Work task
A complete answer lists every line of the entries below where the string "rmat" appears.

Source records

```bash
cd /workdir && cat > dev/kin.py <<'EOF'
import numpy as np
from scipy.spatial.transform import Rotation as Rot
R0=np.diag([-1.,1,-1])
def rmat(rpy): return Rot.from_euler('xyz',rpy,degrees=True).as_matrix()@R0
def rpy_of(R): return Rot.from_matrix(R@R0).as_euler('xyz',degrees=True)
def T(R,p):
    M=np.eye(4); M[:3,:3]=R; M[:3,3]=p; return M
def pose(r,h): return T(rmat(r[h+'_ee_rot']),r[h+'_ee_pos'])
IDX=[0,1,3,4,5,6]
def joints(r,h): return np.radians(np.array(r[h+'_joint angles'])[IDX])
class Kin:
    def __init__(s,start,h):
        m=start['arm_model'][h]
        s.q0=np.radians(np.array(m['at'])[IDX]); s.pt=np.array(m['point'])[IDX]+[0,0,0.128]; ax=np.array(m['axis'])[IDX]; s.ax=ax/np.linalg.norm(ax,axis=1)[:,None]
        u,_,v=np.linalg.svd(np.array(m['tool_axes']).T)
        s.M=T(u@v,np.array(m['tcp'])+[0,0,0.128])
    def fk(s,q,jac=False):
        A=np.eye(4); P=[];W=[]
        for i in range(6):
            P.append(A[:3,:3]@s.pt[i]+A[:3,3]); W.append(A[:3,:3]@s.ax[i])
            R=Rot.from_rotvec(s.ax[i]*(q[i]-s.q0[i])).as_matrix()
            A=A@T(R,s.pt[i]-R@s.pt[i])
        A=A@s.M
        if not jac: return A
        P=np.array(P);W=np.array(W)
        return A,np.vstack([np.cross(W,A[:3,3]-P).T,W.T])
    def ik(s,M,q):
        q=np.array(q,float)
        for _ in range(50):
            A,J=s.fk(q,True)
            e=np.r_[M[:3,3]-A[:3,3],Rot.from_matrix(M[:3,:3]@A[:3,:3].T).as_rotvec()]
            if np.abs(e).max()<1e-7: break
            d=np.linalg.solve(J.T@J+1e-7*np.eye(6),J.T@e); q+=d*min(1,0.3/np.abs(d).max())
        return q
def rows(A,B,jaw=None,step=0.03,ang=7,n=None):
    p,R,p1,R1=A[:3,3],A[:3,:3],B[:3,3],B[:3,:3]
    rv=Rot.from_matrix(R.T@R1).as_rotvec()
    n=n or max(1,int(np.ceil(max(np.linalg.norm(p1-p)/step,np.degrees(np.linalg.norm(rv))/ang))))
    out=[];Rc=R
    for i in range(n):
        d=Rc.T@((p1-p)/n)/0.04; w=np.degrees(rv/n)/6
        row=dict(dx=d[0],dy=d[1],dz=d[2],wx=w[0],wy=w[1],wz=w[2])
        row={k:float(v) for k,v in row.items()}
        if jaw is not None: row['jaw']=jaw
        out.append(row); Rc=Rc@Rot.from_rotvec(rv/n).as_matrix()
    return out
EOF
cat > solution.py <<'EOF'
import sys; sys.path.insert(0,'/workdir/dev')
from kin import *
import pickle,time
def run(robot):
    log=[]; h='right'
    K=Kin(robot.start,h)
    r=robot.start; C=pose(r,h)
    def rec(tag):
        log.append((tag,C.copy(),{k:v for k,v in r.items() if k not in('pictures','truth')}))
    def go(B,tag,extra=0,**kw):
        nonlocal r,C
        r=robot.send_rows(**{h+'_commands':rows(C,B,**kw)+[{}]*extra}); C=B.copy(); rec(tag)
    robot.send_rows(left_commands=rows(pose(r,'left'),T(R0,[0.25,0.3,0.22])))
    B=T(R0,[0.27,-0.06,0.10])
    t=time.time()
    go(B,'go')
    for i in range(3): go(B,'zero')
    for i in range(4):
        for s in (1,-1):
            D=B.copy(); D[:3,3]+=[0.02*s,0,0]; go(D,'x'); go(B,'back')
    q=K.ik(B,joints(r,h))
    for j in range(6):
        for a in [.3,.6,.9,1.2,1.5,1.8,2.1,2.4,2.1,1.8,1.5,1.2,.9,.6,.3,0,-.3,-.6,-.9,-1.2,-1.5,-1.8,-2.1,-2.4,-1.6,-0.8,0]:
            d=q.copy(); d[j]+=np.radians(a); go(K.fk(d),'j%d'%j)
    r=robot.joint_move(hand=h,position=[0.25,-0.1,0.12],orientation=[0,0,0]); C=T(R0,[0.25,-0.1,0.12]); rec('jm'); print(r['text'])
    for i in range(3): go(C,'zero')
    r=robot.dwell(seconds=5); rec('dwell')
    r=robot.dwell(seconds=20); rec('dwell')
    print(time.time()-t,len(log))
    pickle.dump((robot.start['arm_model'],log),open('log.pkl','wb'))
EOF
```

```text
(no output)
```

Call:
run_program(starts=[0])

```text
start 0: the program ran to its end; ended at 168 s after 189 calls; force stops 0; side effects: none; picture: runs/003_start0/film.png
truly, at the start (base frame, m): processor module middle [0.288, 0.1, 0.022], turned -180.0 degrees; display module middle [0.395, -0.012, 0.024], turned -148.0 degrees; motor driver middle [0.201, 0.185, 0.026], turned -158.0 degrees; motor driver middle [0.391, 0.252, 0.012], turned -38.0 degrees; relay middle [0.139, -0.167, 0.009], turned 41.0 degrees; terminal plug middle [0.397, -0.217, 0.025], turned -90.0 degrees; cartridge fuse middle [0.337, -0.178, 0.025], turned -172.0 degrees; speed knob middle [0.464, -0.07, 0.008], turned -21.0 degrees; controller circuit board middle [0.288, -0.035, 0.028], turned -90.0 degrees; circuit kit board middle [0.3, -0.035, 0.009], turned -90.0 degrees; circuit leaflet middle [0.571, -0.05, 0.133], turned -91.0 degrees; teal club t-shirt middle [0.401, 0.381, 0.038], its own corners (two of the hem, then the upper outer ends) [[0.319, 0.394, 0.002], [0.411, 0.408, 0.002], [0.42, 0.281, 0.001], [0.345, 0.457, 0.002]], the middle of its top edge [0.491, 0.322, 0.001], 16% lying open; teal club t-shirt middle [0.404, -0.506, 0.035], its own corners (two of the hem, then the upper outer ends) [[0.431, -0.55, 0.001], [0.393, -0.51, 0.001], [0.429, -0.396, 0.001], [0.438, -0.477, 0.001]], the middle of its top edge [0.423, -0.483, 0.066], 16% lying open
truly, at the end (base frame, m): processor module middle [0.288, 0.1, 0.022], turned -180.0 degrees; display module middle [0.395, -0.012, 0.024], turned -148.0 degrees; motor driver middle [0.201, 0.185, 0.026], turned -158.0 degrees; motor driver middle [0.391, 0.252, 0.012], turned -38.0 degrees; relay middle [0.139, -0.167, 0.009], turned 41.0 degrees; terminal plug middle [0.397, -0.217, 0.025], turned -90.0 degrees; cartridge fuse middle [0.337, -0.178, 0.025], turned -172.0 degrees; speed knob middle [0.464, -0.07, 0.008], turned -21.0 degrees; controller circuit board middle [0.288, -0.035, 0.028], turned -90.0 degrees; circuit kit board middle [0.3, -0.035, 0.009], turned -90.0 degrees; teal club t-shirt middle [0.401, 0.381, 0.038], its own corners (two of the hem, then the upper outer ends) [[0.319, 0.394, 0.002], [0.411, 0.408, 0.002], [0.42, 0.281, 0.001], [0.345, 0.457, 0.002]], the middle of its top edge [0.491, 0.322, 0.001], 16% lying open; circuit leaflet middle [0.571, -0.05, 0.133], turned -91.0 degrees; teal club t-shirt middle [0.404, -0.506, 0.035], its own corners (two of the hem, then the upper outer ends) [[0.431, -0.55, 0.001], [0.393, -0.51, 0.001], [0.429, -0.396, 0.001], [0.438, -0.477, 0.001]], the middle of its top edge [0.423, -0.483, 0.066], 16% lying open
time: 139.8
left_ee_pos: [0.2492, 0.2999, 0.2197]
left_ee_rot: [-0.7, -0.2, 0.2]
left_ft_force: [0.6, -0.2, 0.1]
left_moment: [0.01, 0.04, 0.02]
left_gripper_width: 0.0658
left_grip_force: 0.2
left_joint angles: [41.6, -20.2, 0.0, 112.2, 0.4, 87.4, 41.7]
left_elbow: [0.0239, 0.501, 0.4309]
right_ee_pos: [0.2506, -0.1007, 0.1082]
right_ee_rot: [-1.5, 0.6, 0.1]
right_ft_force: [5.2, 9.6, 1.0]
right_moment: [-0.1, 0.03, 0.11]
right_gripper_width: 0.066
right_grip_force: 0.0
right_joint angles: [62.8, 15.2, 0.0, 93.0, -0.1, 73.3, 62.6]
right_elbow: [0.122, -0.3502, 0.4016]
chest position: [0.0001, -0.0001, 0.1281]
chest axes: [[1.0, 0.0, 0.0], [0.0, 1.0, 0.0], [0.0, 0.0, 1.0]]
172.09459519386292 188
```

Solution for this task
def rmat(rpy): return Rot.from_euler('xyz',rpy,degrees=True).as_matrix()@R0
def pose(r,h): return T(rmat(r[h+'_ee_rot']),r[h+'_ee_pos'])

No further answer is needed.